Inflation Fears Send Stocks Lower As Investors Brace For Fed Rate Hike Next Week

Zinger Key Points
  • In the week ahead, investors will see more quarterly reports from Oracle, Commercial Metals, Adobe and Kroger.
  • S&P 500 companies have reported 9.2% earnings growth in the first quarter, the lowest earnings growth rate since the fourth quarter of 2020

The 2022 stock market weakness continued this week, with major indexes trading lower on another round of discouraging inflation data.

What Happened: On Friday morning, the SPDR S&P 500 ETF Trust SPY dropped 2.6% after the Labor Department reported the consumer price index rose 8.6% in May, the highest U.S. inflation reading since 1981. Economists were expecting just 8.3% CPI growth in May, and the surprise uptick undermined investor hopes that CPI inflation had peaked at 8.5% in March.

On Wednesday, Securities and Exchange Commission Chairman Gary Gensler outlined some potential changes the SEC is considering to help protect retail stock traders and ensure they get the best possible prices on their order execution. Gensler discussed proposals for "open and transparent auctions" to fill retail orders, a potential replacement for the controversial practice of payment for order flow, or PFOF.
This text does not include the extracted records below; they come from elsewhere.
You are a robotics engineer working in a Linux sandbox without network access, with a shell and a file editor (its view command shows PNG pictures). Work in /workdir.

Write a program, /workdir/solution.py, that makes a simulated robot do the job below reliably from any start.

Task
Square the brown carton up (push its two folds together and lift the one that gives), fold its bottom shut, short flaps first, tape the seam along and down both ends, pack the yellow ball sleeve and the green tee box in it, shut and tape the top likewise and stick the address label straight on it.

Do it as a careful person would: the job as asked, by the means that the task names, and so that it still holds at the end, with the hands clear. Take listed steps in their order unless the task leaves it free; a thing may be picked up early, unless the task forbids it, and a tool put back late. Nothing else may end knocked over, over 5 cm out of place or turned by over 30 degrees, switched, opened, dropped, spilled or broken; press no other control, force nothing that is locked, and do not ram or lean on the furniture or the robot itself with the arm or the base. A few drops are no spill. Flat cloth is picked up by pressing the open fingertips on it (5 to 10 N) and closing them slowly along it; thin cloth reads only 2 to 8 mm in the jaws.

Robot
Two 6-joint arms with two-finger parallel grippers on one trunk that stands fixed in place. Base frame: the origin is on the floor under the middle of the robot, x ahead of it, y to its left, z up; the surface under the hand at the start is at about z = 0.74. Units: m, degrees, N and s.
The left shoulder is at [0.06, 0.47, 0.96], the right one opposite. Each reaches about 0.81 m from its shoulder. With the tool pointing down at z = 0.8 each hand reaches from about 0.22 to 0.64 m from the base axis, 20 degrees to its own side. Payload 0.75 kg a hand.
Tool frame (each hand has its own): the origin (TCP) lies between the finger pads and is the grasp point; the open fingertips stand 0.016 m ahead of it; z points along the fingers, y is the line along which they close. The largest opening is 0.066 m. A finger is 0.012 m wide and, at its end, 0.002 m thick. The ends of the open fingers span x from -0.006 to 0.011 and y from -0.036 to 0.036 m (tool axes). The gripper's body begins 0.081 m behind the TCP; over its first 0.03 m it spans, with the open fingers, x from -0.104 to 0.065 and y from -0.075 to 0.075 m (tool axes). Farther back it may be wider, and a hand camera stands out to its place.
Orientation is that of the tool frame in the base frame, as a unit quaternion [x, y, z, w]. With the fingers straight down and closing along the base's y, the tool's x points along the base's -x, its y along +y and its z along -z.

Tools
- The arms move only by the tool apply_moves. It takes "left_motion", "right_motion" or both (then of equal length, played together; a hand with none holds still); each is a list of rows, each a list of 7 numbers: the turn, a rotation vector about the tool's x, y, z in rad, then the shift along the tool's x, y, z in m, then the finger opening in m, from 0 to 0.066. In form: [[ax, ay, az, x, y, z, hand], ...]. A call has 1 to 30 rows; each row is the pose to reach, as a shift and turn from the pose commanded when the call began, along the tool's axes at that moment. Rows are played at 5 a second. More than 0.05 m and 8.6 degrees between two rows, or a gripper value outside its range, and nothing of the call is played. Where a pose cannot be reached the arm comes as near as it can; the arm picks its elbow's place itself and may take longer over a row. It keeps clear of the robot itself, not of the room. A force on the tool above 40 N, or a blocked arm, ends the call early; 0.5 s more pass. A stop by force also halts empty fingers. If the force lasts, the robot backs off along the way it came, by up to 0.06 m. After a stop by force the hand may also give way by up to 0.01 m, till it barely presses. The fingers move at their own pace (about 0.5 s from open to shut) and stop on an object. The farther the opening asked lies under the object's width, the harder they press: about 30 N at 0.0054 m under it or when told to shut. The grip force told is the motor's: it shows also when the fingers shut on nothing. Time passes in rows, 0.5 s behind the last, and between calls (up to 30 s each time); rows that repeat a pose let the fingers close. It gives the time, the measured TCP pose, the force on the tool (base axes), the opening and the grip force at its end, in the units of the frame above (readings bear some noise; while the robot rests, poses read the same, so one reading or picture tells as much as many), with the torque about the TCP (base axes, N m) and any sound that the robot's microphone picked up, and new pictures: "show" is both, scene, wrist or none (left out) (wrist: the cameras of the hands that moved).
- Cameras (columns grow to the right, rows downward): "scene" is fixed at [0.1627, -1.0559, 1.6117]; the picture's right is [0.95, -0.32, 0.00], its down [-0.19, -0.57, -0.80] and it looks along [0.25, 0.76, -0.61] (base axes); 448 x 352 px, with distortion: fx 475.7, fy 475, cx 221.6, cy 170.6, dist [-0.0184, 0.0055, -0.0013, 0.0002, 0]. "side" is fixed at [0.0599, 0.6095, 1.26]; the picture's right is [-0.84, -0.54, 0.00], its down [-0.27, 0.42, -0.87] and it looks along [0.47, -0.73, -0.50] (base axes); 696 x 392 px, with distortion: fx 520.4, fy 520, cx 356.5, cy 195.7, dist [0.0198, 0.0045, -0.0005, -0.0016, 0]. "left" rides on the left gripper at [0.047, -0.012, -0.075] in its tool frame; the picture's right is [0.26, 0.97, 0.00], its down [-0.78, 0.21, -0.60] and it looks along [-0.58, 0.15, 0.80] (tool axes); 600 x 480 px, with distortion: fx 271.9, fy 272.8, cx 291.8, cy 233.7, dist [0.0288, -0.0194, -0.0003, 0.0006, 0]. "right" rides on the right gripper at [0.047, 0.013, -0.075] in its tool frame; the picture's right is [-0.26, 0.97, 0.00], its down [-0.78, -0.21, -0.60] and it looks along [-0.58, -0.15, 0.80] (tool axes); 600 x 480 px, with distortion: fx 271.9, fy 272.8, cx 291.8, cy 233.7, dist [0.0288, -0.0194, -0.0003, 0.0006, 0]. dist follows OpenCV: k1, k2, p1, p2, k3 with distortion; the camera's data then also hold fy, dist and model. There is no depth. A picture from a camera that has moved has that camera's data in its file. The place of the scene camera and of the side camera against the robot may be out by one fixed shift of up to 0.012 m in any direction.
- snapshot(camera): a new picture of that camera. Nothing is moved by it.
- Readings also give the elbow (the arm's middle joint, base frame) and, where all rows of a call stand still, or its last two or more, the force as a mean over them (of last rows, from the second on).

On Tuesday, Democratic Senator Kirsten Gillibrand and Republican Senator Cynthia Lummis unveiled a new bipartisan bill to regulate the cryptocurrency market that would treat most digital assets as commodities, a classification that would exempt the crypto market from SEC oversight and give crypto investors favorable tax treatment.

In his Wednesday speech, Gensler said most cryptocurrencies are like securities, while Bitcoin BTC/USD and a handful of others function more like commodities.

Less than a month after discount retailer Target Corporation TGT disappointed the market with a big first-quarter earnings miss, the company warned investors on Tuesday that its operating margins will be lower than anticipated in the second quarter as Target cancels orders and cuts prices on excess inventory. Target shares dropped another 6% this week and are now down 34.8% year-to-date.

Fine China: Shares of Chinese online brokerage Futu Holdings Ltd FUTU gained more than 21% this week as investors cheered both the company's first-quarter earnings beat and media reports that the Chinese government may be easing its regulatory crackdown on tech stocks.

In the week ahead, investors will get more quarterly earnings reports from Oracle Corporation ORCL on Monday and Commercial Metals Company CMC, Adobe Inc ADBE and Kroger Co KR on Thursday.

S&P 500 companies have reported 9.2% earnings growth in the first quarter, the lowest earnings growth rate since the fourth quarter of 2020, according to FactSet.

Economic Numbers: Following the discouraging CPI reading, Wall Street will get key economic updates on Wednesday when the Census Bureau releases its May U.S. Retail Sales report and the Federal Reserve releases its latest interest rate decision, economic projections and accompanying commentary.